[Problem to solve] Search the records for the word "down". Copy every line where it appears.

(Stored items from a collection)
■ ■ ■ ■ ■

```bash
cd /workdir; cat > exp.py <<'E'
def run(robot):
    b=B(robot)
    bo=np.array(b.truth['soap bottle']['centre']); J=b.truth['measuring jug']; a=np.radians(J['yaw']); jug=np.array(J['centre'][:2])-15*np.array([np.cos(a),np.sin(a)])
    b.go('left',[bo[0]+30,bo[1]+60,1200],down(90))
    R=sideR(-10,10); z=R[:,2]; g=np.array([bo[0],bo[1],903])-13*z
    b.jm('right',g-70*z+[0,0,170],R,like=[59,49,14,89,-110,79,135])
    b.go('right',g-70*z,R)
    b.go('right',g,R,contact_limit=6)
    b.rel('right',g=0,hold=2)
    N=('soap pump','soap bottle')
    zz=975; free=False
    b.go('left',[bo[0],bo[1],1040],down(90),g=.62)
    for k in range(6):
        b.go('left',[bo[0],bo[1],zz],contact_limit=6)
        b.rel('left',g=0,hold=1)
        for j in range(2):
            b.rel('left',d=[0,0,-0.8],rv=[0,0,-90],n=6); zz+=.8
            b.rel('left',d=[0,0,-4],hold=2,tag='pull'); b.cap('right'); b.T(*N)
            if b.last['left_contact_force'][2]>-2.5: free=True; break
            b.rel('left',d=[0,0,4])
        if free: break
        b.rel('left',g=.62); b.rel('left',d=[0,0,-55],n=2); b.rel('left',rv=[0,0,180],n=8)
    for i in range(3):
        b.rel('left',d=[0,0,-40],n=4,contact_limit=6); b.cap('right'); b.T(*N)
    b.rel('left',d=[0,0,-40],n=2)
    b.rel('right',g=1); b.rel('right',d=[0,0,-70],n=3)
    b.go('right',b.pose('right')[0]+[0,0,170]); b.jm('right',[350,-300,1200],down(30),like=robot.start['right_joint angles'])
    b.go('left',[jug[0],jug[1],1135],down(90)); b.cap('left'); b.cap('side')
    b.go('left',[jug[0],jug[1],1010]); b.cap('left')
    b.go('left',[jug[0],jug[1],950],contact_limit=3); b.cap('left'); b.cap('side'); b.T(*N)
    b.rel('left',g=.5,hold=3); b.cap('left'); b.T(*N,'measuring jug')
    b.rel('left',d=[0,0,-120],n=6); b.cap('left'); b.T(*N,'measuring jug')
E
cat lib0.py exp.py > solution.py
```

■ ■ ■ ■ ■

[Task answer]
    b.go('left',[bo[0]+30,bo[1]+60,1200],down(90))
    b.go('left',[bo[0],bo[1],1040],down(90),g=.62)
    b.go('right',b.pose('right')[0]+[0,0,170]); b.jm('right',[350,-300,1200],down(30),like=robot.start['right_joint angles'])
    b.go('left',[jug[0],jug[1],1135],down(90)); b.cap('left'); b.cap('side')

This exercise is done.